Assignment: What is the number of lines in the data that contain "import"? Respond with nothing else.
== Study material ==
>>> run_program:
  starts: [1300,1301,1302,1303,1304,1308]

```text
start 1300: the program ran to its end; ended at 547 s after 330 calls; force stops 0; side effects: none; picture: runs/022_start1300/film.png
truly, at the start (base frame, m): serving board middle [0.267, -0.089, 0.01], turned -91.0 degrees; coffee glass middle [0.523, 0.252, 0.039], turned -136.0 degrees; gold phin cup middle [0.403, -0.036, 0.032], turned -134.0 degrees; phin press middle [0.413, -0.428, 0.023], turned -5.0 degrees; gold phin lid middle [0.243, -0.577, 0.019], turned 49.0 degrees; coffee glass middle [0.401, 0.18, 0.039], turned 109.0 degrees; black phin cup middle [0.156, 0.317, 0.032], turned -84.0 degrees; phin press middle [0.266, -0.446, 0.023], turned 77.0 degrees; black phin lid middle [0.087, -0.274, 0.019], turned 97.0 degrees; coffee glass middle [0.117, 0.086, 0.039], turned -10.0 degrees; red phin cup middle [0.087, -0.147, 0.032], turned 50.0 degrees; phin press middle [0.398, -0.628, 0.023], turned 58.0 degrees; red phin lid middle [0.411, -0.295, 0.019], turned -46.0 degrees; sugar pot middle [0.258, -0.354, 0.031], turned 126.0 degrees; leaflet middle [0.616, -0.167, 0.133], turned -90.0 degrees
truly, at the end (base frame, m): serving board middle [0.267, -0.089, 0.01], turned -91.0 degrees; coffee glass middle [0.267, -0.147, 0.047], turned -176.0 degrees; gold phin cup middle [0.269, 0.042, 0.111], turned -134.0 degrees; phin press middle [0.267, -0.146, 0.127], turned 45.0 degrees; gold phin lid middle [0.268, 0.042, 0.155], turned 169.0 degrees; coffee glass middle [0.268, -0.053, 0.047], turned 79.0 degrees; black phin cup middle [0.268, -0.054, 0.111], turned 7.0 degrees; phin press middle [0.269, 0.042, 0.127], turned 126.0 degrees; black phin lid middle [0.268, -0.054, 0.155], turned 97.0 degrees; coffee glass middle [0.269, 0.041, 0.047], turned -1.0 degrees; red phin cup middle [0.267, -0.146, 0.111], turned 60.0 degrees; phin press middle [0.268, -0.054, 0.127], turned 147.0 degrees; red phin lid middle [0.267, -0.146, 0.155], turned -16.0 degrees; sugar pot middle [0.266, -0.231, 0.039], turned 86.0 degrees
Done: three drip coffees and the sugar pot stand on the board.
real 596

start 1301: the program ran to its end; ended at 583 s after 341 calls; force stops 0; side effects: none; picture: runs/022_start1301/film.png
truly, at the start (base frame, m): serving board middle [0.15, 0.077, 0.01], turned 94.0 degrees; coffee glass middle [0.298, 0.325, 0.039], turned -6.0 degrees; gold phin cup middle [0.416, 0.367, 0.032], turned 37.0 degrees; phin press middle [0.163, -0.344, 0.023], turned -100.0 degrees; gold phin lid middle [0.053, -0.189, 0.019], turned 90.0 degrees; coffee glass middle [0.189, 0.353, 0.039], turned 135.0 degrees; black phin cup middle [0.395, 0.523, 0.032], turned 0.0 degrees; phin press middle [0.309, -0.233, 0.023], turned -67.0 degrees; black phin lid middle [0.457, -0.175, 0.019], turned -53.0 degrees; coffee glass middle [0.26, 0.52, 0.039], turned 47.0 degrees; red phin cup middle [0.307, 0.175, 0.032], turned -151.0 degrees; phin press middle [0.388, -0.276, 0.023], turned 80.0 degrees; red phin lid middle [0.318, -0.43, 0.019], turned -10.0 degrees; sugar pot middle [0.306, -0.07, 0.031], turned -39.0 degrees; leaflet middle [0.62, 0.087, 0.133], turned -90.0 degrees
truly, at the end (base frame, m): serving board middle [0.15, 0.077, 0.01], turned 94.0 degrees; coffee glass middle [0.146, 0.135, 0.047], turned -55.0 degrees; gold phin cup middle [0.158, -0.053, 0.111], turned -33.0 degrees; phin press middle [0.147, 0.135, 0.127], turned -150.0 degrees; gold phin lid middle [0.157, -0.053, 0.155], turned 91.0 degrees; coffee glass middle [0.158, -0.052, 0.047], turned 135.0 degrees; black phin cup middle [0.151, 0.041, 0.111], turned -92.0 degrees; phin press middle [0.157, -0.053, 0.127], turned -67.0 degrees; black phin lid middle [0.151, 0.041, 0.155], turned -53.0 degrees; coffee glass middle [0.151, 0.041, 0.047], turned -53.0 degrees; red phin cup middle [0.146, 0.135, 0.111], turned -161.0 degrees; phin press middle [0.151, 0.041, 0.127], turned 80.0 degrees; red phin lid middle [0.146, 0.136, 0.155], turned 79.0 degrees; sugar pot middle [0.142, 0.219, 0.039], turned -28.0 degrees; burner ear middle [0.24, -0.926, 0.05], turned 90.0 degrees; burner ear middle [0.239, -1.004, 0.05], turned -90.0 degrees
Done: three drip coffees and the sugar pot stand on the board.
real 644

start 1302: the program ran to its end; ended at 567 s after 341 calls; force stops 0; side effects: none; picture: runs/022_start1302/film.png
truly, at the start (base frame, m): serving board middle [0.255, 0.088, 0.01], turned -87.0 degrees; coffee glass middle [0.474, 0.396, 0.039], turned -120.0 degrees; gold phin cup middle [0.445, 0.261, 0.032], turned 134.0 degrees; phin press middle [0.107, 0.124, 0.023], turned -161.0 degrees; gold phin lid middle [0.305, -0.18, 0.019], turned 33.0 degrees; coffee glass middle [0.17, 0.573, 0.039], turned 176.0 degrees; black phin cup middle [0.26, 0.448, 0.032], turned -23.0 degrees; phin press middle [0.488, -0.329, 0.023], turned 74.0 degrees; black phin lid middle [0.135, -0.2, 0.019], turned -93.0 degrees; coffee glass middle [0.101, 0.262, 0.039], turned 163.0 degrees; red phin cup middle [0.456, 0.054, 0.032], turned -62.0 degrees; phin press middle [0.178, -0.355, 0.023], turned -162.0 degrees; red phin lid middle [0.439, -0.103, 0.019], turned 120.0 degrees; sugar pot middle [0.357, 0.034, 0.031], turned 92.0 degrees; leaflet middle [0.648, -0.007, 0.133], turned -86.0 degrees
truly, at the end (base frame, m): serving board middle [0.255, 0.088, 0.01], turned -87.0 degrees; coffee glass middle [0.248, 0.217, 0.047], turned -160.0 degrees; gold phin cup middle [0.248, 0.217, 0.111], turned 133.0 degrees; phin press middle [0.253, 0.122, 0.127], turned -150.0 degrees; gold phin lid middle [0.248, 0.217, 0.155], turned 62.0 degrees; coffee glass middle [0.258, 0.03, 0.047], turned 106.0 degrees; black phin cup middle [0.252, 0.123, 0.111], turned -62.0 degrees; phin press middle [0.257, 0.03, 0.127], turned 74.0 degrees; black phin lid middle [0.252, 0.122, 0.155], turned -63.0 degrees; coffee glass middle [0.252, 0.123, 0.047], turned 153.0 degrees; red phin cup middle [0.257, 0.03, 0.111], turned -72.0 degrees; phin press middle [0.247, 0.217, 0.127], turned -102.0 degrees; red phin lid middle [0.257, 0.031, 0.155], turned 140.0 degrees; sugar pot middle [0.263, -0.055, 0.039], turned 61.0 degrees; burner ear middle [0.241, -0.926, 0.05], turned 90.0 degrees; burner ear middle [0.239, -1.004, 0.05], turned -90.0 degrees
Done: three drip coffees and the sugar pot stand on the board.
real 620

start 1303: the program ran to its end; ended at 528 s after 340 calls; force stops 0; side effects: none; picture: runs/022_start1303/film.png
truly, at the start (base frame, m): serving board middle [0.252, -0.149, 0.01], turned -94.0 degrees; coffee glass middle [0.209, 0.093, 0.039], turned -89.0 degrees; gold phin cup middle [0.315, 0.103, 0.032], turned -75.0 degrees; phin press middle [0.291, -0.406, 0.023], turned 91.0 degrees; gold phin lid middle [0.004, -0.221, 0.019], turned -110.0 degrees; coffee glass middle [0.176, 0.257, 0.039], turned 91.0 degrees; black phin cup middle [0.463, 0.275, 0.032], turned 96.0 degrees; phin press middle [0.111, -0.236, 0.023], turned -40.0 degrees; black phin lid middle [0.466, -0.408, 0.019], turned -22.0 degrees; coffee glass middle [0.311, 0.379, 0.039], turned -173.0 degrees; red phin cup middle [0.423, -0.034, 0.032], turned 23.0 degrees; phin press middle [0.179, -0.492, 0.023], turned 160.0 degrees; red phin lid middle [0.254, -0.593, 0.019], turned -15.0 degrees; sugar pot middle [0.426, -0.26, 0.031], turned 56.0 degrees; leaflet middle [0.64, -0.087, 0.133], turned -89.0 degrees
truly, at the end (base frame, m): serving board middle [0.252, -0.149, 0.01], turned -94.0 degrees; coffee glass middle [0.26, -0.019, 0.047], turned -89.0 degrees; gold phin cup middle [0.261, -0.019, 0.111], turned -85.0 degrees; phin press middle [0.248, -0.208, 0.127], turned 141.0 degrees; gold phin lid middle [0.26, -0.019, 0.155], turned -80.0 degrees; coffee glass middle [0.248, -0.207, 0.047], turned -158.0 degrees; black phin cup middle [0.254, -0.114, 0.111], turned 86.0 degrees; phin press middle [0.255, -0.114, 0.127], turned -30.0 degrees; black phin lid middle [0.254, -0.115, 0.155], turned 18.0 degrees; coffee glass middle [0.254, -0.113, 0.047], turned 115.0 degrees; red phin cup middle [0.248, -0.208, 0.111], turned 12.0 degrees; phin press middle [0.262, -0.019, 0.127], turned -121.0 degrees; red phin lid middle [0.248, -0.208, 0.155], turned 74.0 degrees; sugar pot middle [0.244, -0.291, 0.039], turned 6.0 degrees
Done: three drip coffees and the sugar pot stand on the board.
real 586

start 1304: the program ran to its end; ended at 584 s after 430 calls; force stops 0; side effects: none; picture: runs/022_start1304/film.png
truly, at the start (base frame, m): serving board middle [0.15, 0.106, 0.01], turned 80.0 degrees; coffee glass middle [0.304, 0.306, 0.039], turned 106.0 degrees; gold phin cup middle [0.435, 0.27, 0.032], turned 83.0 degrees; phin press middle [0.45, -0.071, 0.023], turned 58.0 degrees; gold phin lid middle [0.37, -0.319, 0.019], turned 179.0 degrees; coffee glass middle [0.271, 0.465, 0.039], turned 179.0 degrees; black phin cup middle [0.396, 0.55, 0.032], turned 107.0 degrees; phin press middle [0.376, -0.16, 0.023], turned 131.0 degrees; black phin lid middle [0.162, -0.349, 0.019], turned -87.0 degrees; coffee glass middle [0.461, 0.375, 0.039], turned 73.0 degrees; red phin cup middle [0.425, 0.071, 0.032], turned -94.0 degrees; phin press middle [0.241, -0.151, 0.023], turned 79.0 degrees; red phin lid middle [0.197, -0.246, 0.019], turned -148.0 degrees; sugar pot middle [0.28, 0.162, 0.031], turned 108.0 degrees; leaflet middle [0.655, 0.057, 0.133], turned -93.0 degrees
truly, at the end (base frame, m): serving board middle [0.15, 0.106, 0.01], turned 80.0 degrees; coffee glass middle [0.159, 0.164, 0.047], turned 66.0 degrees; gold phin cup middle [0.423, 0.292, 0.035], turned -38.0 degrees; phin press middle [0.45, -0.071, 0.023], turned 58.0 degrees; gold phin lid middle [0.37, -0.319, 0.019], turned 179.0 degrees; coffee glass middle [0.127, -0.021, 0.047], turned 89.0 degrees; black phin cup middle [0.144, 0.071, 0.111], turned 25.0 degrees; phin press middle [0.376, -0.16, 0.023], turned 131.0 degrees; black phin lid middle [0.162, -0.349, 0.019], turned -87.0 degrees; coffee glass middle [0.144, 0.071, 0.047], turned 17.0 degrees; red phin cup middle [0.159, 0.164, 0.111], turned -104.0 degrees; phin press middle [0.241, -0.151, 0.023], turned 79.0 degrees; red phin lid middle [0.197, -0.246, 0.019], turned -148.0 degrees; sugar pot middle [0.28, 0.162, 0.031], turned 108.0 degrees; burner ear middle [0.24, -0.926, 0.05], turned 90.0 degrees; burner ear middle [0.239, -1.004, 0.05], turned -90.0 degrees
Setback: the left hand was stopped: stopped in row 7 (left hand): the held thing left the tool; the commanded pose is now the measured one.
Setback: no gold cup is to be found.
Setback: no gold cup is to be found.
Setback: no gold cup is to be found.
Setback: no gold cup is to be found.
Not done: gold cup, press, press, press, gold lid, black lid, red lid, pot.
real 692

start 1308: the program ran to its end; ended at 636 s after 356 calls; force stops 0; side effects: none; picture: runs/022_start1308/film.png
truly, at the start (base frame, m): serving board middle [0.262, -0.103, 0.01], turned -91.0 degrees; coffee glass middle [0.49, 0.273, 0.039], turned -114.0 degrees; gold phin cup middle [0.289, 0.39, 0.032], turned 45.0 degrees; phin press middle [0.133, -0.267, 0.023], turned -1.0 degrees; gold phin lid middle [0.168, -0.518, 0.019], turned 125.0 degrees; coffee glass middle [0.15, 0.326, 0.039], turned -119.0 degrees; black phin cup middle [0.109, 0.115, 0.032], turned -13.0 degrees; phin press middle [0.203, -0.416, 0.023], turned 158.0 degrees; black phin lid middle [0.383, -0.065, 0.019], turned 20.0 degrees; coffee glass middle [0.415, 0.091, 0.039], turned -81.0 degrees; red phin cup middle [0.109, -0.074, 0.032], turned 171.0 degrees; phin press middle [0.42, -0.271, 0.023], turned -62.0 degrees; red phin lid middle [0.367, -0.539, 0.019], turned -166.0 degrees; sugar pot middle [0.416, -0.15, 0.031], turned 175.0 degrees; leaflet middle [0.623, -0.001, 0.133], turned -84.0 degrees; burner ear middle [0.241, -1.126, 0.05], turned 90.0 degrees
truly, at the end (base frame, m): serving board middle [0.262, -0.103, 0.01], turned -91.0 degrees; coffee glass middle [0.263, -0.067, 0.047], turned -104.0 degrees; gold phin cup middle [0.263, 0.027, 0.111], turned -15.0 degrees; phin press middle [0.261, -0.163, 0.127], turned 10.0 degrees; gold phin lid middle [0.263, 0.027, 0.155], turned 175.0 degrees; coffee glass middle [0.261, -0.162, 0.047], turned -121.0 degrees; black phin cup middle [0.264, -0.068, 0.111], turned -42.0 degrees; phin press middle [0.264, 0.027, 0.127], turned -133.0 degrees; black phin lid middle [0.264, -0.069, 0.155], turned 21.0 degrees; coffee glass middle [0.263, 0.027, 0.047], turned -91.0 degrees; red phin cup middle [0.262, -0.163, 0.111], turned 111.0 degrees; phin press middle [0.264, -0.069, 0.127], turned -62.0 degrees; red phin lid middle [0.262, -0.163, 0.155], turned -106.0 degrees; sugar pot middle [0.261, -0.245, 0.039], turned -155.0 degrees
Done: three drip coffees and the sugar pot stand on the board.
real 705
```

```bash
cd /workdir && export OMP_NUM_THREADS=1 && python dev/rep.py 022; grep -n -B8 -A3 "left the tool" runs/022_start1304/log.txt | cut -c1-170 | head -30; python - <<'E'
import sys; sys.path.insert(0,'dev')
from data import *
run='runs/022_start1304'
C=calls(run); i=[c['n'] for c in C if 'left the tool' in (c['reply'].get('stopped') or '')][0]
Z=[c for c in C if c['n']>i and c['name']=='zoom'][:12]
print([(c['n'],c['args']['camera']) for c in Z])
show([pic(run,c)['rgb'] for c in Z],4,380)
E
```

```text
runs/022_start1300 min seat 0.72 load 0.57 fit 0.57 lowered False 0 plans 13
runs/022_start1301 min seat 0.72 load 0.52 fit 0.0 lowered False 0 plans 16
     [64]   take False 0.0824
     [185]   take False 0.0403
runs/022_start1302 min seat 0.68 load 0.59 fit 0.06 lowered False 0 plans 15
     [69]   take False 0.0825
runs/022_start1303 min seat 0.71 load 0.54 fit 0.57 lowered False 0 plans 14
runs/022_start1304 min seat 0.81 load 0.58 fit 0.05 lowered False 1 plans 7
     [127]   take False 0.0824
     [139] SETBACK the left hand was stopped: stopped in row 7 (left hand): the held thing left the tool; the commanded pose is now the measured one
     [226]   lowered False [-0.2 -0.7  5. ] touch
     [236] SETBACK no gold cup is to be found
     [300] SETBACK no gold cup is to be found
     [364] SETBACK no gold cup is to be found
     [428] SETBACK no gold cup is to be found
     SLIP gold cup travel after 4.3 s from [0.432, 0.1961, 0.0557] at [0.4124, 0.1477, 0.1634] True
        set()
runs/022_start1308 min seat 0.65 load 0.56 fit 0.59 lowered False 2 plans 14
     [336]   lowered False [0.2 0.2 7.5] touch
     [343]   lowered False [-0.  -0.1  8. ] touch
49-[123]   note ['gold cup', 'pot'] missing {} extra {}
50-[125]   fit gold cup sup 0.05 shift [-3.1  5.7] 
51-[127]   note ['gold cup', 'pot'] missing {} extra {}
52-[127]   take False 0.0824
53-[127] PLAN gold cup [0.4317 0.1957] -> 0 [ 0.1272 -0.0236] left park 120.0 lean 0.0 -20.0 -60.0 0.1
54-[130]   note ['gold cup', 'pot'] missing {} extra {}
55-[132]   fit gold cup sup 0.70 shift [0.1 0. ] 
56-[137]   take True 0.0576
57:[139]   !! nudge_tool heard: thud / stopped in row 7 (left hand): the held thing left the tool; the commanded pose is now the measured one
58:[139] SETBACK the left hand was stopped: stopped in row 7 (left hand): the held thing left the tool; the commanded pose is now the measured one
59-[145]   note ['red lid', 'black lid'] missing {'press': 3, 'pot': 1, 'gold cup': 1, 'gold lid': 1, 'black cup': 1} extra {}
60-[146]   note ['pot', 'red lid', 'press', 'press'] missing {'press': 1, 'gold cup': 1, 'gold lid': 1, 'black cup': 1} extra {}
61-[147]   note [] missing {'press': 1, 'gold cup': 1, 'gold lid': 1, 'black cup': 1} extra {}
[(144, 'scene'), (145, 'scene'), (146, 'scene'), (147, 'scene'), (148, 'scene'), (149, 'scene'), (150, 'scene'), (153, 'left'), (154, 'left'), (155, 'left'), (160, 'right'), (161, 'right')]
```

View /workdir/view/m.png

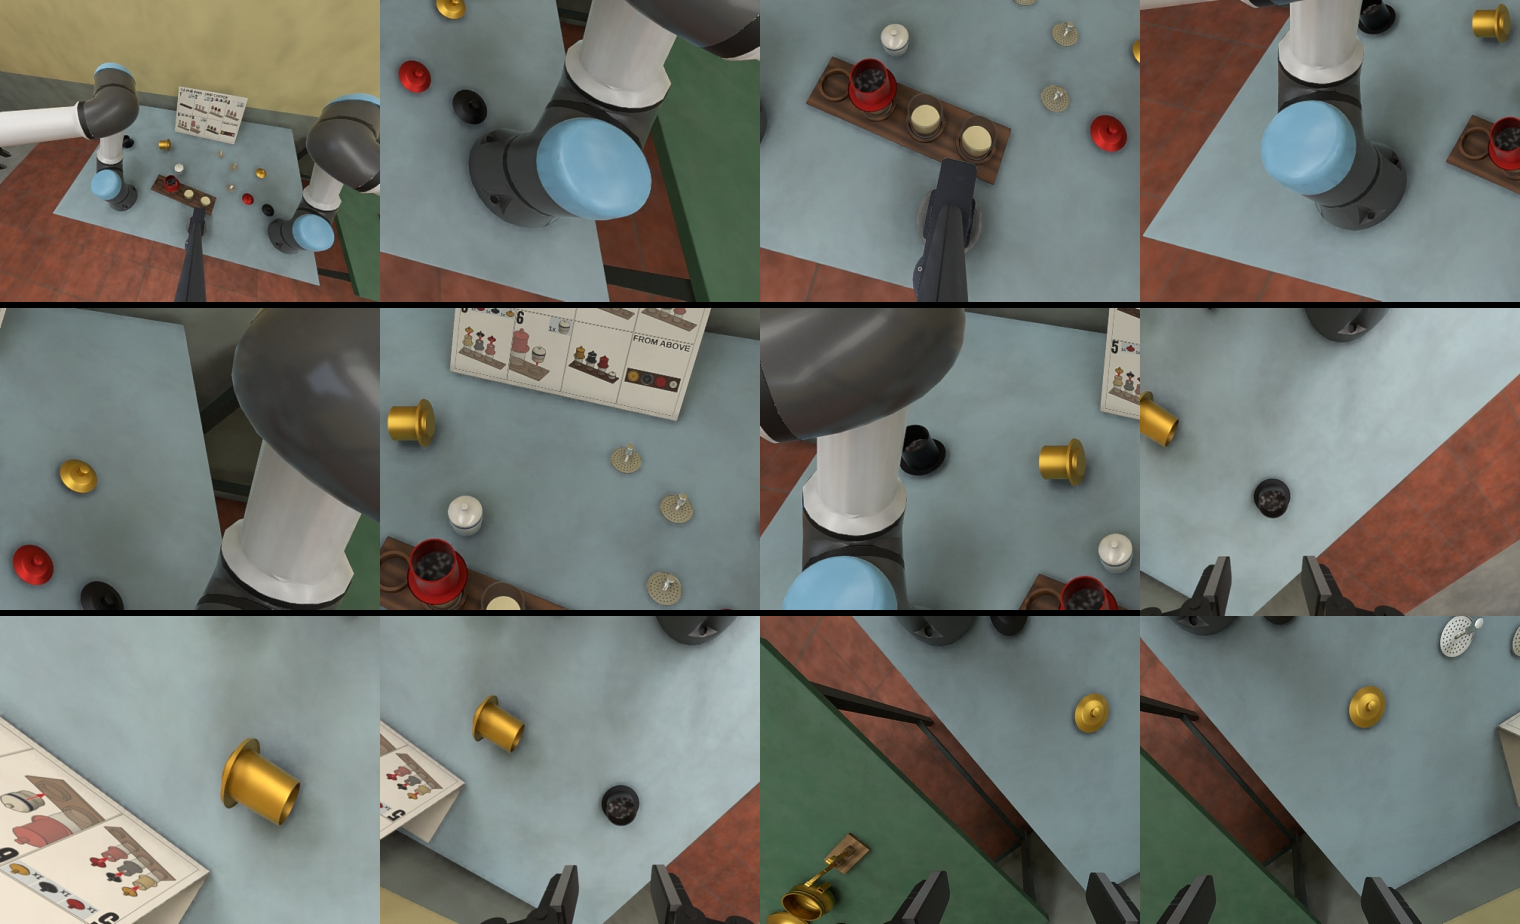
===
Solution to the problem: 2